Дуся потом не раз думала, что не будь рядом Наташки, она не выдержала бы всего того, что случилось после. Именно Наташка держала ее, не жалея и не давая раскиснуть. Ругала, заставляла что-то делать и не спускала с нее глаз. Это позже уже Дуся узнала, что делала это все Наталья не просто так.
– За сестру грехи замаливаю. Такая же была, как и ты. Глупая. Нагуляла, а потом не вывезла. Будь я рядом – может и уберегла бы ее. А я любилась со своим Сашкой… Не до того мне было.
– Что случилось с ней?
– Ничего хорошего. Не спрашивай! Не хочу об этом! Одно могу сказать, сестры у меня больше нет, а есть хороший памятник, который мы с Сашкой поставили ей… И фотографию тоже нашли хорошую. Она там молодая и красивая. Такая, как была… До всего…
Дуся спрашивать больше ничего и не стала.
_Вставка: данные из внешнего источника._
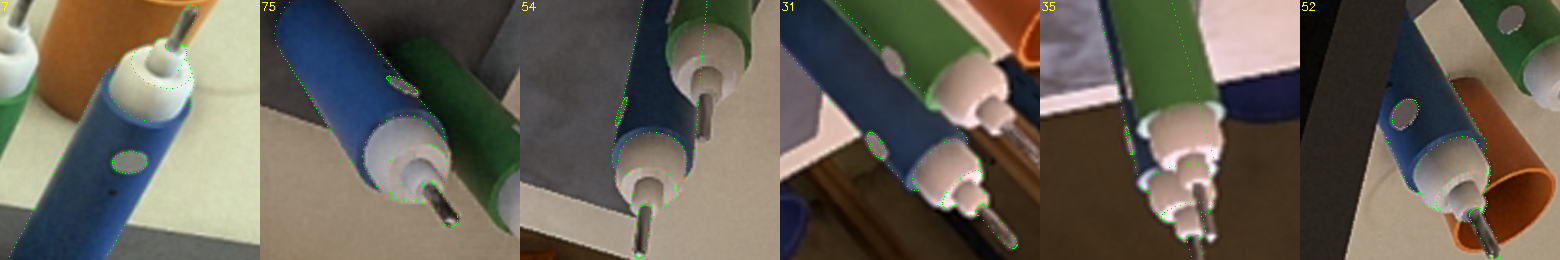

И так все понятно было. Но прятаться от Наташки перестала и не обращала больше внимания на ее резкие слова и подначки.
Ребенка Дуся потеряла на пятом месяце. Очнувшись в больнице, не сразу поняла, что случилось. Последнее, что помнила, был цех, где работала, и испуганные глаза напарницы:
– Дуся! Ты что? Плохо тебе?
Врачи хмурились, отказывались разговаривать с ней, а на все вопросы отвечали коротко:
– Время покажет.
Время и показало. Узнав, что детей у нее больше не будет, Дуся молча вышла из кабинета заведующего отделением и пошла прямо по коридору. Дойдя до окна, она задергала створку, злясь и ломая ногти.
– Не старайся, милая, не надо! Давно уж заколочено. Не одна ты тут такая.
Санитарка, которая мыла полы, швырнула в ведро тряпку, вытерла наскоро руки об халатик, а потом обняла Дусю, крепко прижав ее к себе.
– Ты поплачь, девонька, легче станет. А потом уж подумаешь, как тебе дальше. Мать-то есть у тебя?
Дуся молча кивнула, чувствуя, как уходит темнота перед глазами от этих мокрых, крепких рук, так похожих на мамины.
– Вот и беги к ней! Шибко беги! Только она тебя спрячет да пожалеет. Поняла меня?
Дуся ничего не ответила. Как ехать к родителям после такого? Как на глаза-то показаться?
К родным она так и не собралась. Пересидела, перегоревала все сама. Наташка крутилась рядом, но больше не ругалась, а только молча наблюдала. И, когда Дуся вышла на работу, отлежав положенное в больнице, а потом дома, только и сказала:
– Уехал он. Насовсем. Может, хоть так тебе полегче будет.
Легче не стало. Дуся под корень обрезала свою косу, оставив ее в парикмахерской, за что получила нагоняй от Натальи, подняла голову повыше и перестала реагировать на всякие замечания в свой адрес. Сплетники упоенно чесали языки до того момента, как один из старых приятелей Егора не решился зайти «на огонек» к Дусе. Хрупкая, лишь чуть набравшая на то время вес, Евдокия, отлупила его так, что даже бывалые врачи ахнули, а завод замолчал. Если другому не дала, значит не гулящая. Так рассуждали те, кто еще вчера потешался над Евдокией. Посрамленный «кавалер» к происшедшему отнесся с обидой, но в отделении, куда он пришел писать заявление на Дусю, его подняли на смех и долго потешались, пока он не плюнул на пол и обиженно не сказал:
– Все беды от баб! Вот попадете вы в такой переплет – я на вас посмотрю! Мужик мужика понимать должен!
Дружный смех стал ему ответом, и «героя» проводили под аккомпанемент громко и четко сказанного:
– Иди уже! Надо же! Мужиком еще называться вздумал! Девку тронешь – получишь еще!
Дуся всего этого не знала. У нее и своих забот хватало. Здоровье разладилось, и, как ни старались врачи привести в норму Евдокию, им это не удалось. Она располнела, маялась давлением, но никому не жаловалась. Даже Наташке.